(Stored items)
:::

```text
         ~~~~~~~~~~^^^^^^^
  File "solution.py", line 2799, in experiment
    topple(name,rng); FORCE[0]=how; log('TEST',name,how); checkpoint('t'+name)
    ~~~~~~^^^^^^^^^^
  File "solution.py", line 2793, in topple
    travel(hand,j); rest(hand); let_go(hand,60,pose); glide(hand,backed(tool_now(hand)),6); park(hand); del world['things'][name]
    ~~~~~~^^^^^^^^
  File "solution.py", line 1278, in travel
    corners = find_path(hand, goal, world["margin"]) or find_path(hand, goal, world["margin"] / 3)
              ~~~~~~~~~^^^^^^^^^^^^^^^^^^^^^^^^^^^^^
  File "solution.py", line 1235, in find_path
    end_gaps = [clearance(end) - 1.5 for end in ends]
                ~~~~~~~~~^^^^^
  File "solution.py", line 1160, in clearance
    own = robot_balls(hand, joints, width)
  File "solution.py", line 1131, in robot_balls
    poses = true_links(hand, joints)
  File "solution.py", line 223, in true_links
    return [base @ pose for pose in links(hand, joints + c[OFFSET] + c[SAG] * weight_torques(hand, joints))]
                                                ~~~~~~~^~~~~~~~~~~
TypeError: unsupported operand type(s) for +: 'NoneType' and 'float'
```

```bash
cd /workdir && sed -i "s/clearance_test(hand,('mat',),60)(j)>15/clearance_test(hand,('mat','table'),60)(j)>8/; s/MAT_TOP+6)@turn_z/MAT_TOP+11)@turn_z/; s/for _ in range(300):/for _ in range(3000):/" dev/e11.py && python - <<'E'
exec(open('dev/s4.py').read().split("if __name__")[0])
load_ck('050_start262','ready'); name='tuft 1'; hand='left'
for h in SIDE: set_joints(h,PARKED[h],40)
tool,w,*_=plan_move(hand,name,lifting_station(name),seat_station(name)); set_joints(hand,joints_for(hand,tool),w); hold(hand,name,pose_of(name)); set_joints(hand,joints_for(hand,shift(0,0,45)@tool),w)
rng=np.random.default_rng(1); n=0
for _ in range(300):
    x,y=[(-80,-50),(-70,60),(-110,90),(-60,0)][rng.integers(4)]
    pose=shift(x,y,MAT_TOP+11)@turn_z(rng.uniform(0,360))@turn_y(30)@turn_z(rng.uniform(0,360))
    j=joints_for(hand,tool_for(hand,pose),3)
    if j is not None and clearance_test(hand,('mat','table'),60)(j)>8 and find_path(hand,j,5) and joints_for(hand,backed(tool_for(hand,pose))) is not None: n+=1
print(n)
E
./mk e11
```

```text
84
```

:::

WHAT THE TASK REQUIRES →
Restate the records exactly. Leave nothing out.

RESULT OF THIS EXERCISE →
```text
         ~~~~~~~~~~^^^^^^^
  File "solution.py", line 2799, in experiment
    topple(name,rng); FORCE[0]=how; log('TEST',name,how); checkpoint('t'+name)
    ~~~~~~^^^^^^^^^^
  File "solution.py", line 2793, in topple
    travel(hand,j); rest(hand); let_go(hand,60,pose); glide(hand,backed(tool_now(hand)),6); park(hand); del world['things'][name]
    ~~~~~~^^^^^^^^
  File "solution.py", line 1278, in travel
    corners = find_path(hand, goal, world["margin"]) or find_path(hand, goal, world["margin"] / 3)
              ~~~~~~~~~^^^^^^^^^^^^^^^^^^^^^^^^^^^^^
  File "solution.py", line 1235, in find_path
    end_gaps = [clearance(end) - 1.5 for end in ends]
                ~~~~~~~~~^^^^^
  File "solution.py", line 1160, in clearance
    own = robot_balls(hand, joints, width)
  File "solution.py", line 1131, in robot_balls
    poses = true_links(hand, joints)
  File "solution.py", line 223, in true_links
    return [base @ pose for pose in links(hand, joints + c[OFFSET] + c[SAG] * weight_torques(hand, joints))]
                                                ~~~~~~~^~~~~~~~~~~
TypeError: unsupported operand type(s) for +: 'NoneType' and 'float'
```

```bash
cd /workdir && sed -i "s/clearance_test(hand,('mat',),60)(j)>15/clearance_test(hand,('mat','table'),60)(j)>8/; s/MAT_TOP+6)@turn_z/MAT_TOP+11)@turn_z/; s/for _ in range(300):/for _ in range(3000):/" dev/e11.py && python - <<'E'
exec(open('dev/s4.py').read().split("if __name__")[0])
load_ck('050_start262','ready'); name='tuft 1'; hand='left'
for h in SIDE: set_joints(h,PARKED[h],40)
tool,w,*_=plan_move(hand,name,lifting_station(name),seat_station(name)); set_joints(hand,joints_for(hand,tool),w); hold(hand,name,pose_of(name)); set_joints(hand,joints_for(hand,shift(0,0,45)@tool),w)
rng=np.random.default_rng(1); n=0
for _ in range(300):
    x,y=[(-80,-50),(-70,60),(-110,90),(-60,0)][rng.integers(4)]
    pose=shift(x,y,MAT_TOP+11)@turn_z(rng.uniform(0,360))@turn_y(30)@turn_z(rng.uniform(0,360))
    j=joints_for(hand,tool_for(hand,pose),3)
    if j is not None and clearance_test(hand,('mat','table'),60)(j)>8 and find_path(hand,j,5) and joints_for(hand,backed(tool_for(hand,pose))) is not None: n+=1
print(n)
E
./mk e11
```

```text
84
```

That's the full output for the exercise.